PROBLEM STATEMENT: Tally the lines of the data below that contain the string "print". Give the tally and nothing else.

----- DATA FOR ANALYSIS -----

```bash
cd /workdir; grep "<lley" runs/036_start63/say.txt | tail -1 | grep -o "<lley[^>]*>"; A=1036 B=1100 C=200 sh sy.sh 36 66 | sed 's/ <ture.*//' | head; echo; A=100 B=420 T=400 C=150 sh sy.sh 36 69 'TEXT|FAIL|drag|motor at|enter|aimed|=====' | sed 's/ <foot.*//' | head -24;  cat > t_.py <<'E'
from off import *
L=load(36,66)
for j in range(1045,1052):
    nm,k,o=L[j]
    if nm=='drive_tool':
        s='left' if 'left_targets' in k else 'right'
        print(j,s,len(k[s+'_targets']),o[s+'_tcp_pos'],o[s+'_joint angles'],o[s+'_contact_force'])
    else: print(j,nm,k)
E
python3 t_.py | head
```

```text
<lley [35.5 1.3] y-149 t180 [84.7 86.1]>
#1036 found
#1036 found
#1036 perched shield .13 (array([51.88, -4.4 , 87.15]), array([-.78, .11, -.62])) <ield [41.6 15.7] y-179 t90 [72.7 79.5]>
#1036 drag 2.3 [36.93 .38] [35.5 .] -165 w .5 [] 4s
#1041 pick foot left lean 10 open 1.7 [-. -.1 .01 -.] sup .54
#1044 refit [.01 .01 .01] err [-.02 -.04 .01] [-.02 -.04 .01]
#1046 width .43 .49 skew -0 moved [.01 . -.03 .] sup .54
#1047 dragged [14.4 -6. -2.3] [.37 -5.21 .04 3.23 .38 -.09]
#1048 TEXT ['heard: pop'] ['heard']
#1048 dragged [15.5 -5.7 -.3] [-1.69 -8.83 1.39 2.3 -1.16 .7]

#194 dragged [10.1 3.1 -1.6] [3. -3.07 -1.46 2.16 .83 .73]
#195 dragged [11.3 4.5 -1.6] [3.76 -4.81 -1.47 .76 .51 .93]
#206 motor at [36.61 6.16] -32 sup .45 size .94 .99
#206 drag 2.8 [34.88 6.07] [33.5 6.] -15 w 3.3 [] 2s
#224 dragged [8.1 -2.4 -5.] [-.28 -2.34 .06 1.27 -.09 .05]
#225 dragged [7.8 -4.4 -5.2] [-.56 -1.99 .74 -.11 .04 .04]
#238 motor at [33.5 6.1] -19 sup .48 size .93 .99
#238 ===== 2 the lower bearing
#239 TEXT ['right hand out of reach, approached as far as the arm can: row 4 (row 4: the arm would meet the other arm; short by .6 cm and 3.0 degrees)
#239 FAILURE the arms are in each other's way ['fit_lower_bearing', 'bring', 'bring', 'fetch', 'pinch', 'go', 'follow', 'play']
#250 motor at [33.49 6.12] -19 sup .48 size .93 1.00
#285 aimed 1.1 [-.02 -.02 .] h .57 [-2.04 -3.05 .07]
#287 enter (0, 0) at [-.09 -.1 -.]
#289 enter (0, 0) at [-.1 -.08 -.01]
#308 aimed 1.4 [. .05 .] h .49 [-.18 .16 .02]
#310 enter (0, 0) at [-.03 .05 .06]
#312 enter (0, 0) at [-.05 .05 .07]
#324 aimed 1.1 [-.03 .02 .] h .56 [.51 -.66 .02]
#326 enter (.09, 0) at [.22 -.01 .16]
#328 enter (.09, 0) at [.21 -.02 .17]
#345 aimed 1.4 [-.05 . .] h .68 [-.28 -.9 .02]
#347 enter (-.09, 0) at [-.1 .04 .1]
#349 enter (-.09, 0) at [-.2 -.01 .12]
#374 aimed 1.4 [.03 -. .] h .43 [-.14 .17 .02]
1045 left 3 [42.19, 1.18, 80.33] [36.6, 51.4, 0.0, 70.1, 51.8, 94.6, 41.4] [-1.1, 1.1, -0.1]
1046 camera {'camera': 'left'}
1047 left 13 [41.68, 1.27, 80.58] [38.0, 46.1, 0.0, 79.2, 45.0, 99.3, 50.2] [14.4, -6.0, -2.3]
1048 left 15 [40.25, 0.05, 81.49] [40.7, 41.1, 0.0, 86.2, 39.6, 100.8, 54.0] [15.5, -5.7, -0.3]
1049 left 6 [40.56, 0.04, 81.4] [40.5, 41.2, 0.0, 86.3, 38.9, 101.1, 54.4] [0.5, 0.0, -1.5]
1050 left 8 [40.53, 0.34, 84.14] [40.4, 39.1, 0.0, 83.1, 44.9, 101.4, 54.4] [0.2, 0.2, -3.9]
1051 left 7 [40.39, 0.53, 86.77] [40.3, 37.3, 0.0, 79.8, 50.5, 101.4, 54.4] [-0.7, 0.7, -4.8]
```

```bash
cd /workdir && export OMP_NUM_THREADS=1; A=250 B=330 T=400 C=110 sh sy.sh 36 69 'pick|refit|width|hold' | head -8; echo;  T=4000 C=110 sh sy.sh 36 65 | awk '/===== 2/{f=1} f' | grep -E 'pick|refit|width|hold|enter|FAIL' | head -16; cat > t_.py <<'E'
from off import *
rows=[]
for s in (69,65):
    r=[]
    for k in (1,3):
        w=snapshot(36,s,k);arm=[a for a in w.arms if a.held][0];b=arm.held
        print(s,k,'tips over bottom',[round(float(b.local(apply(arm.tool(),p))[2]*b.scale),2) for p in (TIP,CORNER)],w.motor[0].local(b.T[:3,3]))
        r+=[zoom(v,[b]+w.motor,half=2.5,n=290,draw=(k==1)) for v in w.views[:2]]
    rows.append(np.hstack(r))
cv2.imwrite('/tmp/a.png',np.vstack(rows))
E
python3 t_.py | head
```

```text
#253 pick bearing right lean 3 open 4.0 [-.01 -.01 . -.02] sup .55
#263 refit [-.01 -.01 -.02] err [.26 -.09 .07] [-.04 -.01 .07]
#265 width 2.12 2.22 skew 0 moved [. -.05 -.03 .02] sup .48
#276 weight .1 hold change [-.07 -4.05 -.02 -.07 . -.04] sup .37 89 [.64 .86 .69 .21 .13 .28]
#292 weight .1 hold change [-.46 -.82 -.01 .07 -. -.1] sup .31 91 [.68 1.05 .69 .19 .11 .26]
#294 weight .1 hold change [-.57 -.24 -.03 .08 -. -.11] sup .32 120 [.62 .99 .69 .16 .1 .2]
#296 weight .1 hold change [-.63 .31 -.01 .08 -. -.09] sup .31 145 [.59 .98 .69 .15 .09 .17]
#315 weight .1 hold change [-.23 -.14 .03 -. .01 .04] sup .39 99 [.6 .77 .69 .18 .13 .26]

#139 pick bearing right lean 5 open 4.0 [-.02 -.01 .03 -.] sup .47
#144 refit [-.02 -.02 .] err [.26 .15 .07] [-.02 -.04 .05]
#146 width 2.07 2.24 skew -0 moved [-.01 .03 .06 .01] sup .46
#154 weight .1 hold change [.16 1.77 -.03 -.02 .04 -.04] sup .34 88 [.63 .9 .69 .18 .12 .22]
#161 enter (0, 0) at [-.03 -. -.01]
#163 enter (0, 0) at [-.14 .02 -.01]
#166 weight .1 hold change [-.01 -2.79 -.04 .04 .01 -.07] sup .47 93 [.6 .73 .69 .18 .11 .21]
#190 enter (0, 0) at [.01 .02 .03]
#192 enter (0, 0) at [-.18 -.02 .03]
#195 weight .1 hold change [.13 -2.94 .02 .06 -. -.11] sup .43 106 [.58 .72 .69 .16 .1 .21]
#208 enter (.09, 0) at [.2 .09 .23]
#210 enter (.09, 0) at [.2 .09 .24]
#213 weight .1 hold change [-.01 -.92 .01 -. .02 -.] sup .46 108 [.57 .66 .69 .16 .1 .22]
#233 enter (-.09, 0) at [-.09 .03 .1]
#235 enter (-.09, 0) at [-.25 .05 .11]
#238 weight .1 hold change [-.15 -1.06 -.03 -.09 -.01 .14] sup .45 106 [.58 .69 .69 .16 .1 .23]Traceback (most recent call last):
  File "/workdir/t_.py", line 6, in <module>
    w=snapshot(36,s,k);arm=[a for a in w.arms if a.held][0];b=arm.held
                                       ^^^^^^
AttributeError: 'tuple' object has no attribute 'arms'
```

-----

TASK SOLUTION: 3